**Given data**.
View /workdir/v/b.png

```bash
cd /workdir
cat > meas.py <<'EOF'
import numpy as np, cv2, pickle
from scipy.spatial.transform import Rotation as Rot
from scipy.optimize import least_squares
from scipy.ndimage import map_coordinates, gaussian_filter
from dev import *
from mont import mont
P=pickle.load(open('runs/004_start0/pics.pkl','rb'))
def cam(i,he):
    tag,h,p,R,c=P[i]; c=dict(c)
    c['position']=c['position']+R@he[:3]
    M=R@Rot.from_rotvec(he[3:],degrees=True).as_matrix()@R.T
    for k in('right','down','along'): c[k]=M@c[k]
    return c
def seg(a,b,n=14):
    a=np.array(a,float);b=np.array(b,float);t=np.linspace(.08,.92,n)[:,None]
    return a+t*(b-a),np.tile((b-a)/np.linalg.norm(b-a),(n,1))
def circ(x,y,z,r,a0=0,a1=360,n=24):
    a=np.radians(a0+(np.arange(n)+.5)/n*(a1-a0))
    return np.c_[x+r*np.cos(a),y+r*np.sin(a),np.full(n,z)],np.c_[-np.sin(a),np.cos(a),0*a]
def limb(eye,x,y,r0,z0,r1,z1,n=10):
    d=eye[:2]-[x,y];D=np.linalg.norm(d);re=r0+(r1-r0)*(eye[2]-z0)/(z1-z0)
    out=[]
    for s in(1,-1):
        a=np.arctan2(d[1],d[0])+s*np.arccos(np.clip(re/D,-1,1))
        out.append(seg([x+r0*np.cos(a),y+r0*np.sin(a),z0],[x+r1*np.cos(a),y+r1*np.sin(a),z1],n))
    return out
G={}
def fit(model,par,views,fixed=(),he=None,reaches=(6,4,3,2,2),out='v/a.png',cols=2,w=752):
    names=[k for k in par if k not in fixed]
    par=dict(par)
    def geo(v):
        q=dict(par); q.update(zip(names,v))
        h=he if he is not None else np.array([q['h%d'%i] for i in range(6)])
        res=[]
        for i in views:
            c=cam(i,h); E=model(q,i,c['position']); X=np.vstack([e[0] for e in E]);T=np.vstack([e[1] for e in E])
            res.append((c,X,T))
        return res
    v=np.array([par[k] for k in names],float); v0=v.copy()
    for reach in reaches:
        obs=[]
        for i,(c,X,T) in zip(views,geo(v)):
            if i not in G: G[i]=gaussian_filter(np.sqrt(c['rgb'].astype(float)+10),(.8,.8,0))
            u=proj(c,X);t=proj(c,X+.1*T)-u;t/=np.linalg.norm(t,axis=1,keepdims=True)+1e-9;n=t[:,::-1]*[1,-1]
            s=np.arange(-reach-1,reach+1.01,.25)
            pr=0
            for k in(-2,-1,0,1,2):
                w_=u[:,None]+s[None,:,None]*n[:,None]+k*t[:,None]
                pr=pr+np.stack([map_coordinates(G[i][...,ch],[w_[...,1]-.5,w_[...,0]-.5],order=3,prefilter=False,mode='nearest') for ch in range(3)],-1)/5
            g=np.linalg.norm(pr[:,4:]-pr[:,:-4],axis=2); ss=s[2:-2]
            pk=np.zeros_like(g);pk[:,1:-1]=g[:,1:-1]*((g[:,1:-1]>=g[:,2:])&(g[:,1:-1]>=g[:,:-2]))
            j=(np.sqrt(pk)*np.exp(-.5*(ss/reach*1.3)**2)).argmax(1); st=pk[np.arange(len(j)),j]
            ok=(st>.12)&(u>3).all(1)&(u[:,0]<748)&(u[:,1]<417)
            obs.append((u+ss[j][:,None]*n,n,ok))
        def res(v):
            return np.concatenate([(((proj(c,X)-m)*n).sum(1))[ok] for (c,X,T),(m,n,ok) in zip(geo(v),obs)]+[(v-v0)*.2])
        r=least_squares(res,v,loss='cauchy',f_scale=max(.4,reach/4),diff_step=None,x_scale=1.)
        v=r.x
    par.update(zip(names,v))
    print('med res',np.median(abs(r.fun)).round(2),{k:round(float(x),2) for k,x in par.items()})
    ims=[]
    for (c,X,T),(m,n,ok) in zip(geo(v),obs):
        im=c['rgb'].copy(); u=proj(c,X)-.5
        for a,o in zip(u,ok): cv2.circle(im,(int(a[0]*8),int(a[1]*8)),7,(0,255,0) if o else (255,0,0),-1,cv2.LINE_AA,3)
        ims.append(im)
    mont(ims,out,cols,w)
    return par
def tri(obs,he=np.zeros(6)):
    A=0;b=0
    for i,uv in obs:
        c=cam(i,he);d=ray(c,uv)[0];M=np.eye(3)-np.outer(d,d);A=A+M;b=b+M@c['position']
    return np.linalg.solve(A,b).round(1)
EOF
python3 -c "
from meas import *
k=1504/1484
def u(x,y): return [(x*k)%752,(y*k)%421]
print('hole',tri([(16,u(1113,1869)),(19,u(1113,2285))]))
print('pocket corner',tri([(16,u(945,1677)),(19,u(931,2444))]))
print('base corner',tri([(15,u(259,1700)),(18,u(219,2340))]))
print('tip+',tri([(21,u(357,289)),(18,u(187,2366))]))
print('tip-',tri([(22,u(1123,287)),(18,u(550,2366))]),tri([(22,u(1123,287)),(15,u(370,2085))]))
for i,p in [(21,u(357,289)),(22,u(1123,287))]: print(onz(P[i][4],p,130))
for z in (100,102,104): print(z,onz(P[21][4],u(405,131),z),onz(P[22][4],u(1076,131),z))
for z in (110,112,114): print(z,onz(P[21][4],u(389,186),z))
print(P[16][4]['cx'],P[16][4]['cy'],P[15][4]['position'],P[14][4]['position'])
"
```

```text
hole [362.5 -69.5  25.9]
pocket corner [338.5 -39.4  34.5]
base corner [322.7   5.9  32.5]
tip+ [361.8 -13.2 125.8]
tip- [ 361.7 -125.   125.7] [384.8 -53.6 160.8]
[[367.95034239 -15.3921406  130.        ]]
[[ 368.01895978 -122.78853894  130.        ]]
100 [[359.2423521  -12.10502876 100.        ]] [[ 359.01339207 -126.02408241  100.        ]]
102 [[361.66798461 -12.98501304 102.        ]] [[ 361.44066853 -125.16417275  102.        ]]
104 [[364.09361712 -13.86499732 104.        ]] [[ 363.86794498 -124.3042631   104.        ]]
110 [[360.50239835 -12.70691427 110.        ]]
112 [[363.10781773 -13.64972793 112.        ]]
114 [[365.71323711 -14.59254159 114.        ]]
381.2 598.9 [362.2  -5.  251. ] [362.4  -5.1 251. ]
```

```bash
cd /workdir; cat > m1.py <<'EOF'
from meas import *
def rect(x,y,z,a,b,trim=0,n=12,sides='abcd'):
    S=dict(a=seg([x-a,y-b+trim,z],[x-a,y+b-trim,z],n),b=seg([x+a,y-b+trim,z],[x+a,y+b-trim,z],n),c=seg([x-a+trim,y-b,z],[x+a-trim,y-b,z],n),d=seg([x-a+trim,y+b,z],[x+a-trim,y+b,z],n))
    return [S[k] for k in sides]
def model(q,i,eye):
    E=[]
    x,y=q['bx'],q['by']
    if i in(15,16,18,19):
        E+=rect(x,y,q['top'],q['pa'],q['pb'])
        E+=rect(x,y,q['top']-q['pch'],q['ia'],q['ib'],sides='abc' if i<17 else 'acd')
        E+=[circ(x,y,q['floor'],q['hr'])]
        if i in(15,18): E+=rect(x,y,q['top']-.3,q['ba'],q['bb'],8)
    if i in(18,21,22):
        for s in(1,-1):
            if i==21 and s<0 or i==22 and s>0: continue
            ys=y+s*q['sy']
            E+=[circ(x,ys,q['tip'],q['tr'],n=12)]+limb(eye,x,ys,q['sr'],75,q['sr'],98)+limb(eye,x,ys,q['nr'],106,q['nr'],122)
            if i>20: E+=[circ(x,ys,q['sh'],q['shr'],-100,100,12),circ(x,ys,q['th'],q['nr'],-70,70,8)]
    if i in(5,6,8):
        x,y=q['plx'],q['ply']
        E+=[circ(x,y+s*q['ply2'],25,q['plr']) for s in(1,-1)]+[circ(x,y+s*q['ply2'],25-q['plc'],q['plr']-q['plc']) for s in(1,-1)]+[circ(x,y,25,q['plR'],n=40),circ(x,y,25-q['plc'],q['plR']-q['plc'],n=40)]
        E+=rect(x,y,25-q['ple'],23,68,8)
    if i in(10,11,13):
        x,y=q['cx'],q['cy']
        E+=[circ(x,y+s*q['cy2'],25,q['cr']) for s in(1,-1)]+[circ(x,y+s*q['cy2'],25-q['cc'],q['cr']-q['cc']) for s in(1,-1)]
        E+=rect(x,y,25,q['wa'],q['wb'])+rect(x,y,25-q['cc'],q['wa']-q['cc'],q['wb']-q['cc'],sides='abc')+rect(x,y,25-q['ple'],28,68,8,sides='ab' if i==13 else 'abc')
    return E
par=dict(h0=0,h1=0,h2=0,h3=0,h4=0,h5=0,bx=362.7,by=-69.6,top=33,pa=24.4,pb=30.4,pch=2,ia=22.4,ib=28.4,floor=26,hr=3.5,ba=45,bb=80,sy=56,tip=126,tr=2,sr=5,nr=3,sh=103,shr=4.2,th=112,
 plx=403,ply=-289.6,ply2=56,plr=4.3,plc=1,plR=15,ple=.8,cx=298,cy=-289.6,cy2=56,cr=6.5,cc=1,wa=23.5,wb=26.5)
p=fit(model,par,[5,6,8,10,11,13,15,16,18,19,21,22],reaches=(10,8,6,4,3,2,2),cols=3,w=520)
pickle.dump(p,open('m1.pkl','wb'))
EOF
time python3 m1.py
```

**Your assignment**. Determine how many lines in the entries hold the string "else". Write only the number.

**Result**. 4